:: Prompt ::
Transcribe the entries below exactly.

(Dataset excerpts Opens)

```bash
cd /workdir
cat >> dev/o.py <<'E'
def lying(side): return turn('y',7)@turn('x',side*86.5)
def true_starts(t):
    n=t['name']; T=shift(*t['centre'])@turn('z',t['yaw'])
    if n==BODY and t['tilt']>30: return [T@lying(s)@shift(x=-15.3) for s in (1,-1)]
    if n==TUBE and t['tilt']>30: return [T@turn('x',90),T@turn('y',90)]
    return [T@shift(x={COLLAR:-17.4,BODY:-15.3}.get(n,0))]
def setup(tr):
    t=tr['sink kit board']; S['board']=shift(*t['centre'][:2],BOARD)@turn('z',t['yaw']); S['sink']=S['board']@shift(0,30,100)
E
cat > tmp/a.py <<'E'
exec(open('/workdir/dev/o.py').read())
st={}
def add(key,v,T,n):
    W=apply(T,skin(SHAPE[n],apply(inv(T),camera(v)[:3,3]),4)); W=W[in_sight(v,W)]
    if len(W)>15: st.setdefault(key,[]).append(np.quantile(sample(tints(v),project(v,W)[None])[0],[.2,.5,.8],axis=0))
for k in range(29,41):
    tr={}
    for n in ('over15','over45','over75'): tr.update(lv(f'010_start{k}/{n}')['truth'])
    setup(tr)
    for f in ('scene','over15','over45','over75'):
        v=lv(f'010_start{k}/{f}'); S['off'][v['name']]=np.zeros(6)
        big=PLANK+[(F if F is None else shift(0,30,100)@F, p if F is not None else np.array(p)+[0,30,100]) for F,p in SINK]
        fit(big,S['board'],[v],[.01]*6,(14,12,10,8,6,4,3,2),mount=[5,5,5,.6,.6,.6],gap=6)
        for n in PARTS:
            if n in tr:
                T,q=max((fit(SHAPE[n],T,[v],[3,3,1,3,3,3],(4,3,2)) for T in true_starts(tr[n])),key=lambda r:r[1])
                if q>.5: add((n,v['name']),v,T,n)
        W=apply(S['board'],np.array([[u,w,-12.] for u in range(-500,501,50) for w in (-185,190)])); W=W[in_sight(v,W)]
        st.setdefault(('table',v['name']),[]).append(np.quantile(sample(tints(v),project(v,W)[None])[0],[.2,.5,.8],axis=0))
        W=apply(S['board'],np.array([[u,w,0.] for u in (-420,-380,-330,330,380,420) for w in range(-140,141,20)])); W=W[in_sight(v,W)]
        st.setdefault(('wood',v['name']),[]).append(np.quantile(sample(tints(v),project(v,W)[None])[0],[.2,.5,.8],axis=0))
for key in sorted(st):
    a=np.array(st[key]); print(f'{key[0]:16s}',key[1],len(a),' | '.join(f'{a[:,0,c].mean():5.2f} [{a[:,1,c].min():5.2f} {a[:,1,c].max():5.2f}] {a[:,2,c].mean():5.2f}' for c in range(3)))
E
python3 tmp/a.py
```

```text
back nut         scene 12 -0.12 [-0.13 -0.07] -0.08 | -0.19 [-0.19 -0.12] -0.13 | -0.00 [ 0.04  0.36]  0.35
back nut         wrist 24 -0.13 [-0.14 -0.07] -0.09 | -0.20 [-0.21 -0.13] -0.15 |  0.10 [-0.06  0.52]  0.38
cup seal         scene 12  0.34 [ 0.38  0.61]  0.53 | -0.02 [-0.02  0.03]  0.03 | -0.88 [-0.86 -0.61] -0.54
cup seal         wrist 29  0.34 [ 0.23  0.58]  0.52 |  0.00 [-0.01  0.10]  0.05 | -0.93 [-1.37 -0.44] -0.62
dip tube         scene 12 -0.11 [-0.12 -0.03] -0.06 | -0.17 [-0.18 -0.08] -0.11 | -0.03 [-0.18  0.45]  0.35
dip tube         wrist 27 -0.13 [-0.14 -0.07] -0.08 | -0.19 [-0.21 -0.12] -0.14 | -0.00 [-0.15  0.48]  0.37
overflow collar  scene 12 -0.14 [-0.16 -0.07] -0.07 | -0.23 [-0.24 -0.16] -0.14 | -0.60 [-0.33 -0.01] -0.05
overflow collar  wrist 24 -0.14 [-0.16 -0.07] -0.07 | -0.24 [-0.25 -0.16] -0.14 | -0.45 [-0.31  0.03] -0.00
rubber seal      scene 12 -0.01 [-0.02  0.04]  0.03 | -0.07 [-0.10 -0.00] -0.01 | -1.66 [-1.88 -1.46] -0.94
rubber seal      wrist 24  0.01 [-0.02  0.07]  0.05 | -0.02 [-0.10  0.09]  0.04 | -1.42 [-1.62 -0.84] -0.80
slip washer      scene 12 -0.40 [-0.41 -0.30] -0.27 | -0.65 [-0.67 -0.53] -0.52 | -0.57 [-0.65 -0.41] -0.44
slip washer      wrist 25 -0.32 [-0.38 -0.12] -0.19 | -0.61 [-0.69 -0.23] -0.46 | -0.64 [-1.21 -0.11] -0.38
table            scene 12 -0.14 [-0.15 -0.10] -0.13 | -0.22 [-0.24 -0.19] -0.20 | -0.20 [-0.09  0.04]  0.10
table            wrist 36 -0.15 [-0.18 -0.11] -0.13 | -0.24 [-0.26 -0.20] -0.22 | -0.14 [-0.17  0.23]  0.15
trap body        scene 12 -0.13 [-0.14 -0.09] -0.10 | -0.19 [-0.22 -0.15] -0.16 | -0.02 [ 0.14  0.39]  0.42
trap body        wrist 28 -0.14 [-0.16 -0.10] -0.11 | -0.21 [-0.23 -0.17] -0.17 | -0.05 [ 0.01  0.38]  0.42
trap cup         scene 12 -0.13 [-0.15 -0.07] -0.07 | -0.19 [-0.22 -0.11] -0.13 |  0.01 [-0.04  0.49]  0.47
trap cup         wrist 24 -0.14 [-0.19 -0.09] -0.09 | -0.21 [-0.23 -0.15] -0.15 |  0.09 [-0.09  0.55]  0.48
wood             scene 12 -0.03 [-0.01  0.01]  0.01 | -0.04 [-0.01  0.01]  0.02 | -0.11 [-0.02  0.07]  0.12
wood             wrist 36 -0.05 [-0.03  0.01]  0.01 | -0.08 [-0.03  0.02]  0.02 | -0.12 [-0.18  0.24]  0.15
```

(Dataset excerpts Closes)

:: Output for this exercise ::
```bash
cd /workdir
cat >> dev/o.py <<'E'
def lying(side): return turn('y',7)@turn('x',side*86.5)
def true_starts(t):
    n=t['name']; T=shift(*t['centre'])@turn('z',t['yaw'])
    if n==BODY and t['tilt']>30: return [T@lying(s)@shift(x=-15.3) for s in (1,-1)]
    if n==TUBE and t['tilt']>30: return [T@turn('x',90),T@turn('y',90)]
    return [T@shift(x={COLLAR:-17.4,BODY:-15.3}.get(n,0))]
def setup(tr):
    t=tr['sink kit board']; S['board']=shift(*t['centre'][:2],BOARD)@turn('z',t['yaw']); S['sink']=S['board']@shift(0,30,100)
E
cat > tmp/a.py <<'E'
exec(open('/workdir/dev/o.py').read())
st={}
def add(key,v,T,n):
    W=apply(T,skin(SHAPE[n],apply(inv(T),camera(v)[:3,3]),4)); W=W[in_sight(v,W)]
    if len(W)>15: st.setdefault(key,[]).append(np.quantile(sample(tints(v),project(v,W)[None])[0],[.2,.5,.8],axis=0))
for k in range(29,41):
    tr={}
    for n in ('over15','over45','over75'): tr.update(lv(f'010_start{k}/{n}')['truth'])
    setup(tr)
    for f in ('scene','over15','over45','over75'):
        v=lv(f'010_start{k}/{f}'); S['off'][v['name']]=np.zeros(6)
        big=PLANK+[(F if F is None else shift(0,30,100)@F, p if F is not None else np.array(p)+[0,30,100]) for F,p in SINK]
        fit(big,S['board'],[v],[.01]*6,(14,12,10,8,6,4,3,2),mount=[5,5,5,.6,.6,.6],gap=6)
        for n in PARTS:
            if n in tr:
                T,q=max((fit(SHAPE[n],T,[v],[3,3,1,3,3,3],(4,3,2)) for T in true_starts(tr[n])),key=lambda r:r[1])
                if q>.5: add((n,v['name']),v,T,n)
        W=apply(S['board'],np.array([[u,w,-12.] for u in range(-500,501,50) for w in (-185,190)])); W=W[in_sight(v,W)]
        st.setdefault(('table',v['name']),[]).append(np.quantile(sample(tints(v),project(v,W)[None])[0],[.2,.5,.8],axis=0))
        W=apply(S['board'],np.array([[u,w,0.] for u in (-420,-380,-330,330,380,420) for w in range(-140,141,20)])); W=W[in_sight(v,W)]
        st.setdefault(('wood',v['name']),[]).append(np.quantile(sample(tints(v),project(v,W)[None])[0],[.2,.5,.8],axis=0))
for key in sorted(st):
    a=np.array(st[key]); print(f'{key[0]:16s}',key[1],len(a),' | '.join(f'{a[:,0,c].mean():5.2f} [{a[:,1,c].min():5.2f} {a[:,1,c].max():5.2f}] {a[:,2,c].mean():5.2f}' for c in range(3)))
E
python3 tmp/a.py
```

```text
back nut         scene 12 -0.12 [-0.13 -0.07] -0.08 | -0.19 [-0.19 -0.12] -0.13 | -0.00 [ 0.04  0.36]  0.35
back nut         wrist 24 -0.13 [-0.14 -0.07] -0.09 | -0.20 [-0.21 -0.13] -0.15 |  0.10 [-0.06  0.52]  0.38
cup seal         scene 12  0.34 [ 0.38  0.61]  0.53 | -0.02 [-0.02  0.03]  0.03 | -0.88 [-0.86 -0.61] -0.54
cup seal         wrist 29  0.34 [ 0.23  0.58]  0.52 |  0.00 [-0.01  0.10]  0.05 | -0.93 [-1.37 -0.44] -0.62
dip tube         scene 12 -0.11 [-0.12 -0.03] -0.06 | -0.17 [-0.18 -0.08] -0.11 | -0.03 [-0.18  0.45]  0.35
dip tube         wrist 27 -0.13 [-0.14 -0.07] -0.08 | -0.19 [-0.21 -0.12] -0.14 | -0.00 [-0.15  0.48]  0.37
overflow collar  scene 12 -0.14 [-0.16 -0.07] -0.07 | -0.23 [-0.24 -0.16] -0.14 | -0.60 [-0.33 -0.01] -0.05
overflow collar  wrist 24 -0.14 [-0.16 -0.07] -0.07 | -0.24 [-0.25 -0.16] -0.14 | -0.45 [-0.31  0.03] -0.00
rubber seal      scene 12 -0.01 [-0.02  0.04]  0.03 | -0.07 [-0.10 -0.00] -0.01 | -1.66 [-1.88 -1.46] -0.94
rubber seal      wrist 24  0.01 [-0.02  0.07]  0.05 | -0.02 [-0.10  0.09]  0.04 | -1.42 [-1.62 -0.84] -0.80
slip washer      scene 12 -0.40 [-0.41 -0.30] -0.27 | -0.65 [-0.67 -0.53] -0.52 | -0.57 [-0.65 -0.41] -0.44
slip washer      wrist 25 -0.32 [-0.38 -0.12] -0.19 | -0.61 [-0.69 -0.23] -0.46 | -0.64 [-1.21 -0.11] -0.38
table            scene 12 -0.14 [-0.15 -0.10] -0.13 | -0.22 [-0.24 -0.19] -0.20 | -0.20 [-0.09  0.04]  0.10
table            wrist 36 -0.15 [-0.18 -0.11] -0.13 | -0.24 [-0.26 -0.20] -0.22 | -0.14 [-0.17  0.23]  0.15
trap body        scene 12 -0.13 [-0.14 -0.09] -0.10 | -0.19 [-0.22 -0.15] -0.16 | -0.02 [ 0.14  0.39]  0.42
trap body        wrist 28 -0.14 [-0.16 -0.10] -0.11 | -0.21 [-0.23 -0.17] -0.17 | -0.05 [ 0.01  0.38]  0.42
trap cup         scene 12 -0.13 [-0.15 -0.07] -0.07 | -0.19 [-0.22 -0.11] -0.13 |  0.01 [-0.04  0.49]  0.47
trap cup         wrist 24 -0.14 [-0.19 -0.09] -0.09 | -0.21 [-0.23 -0.15] -0.15 |  0.09 [-0.09  0.55]  0.48
wood             scene 12 -0.03 [-0.01  0.01]  0.01 | -0.04 [-0.01  0.01]  0.02 | -0.11 [-0.02  0.07]  0.12
wood             wrist 36 -0.05 [-0.03  0.01]  0.01 | -0.08 [-0.03  0.02]  0.02 | -0.12 [-0.18  0.24]  0.15
```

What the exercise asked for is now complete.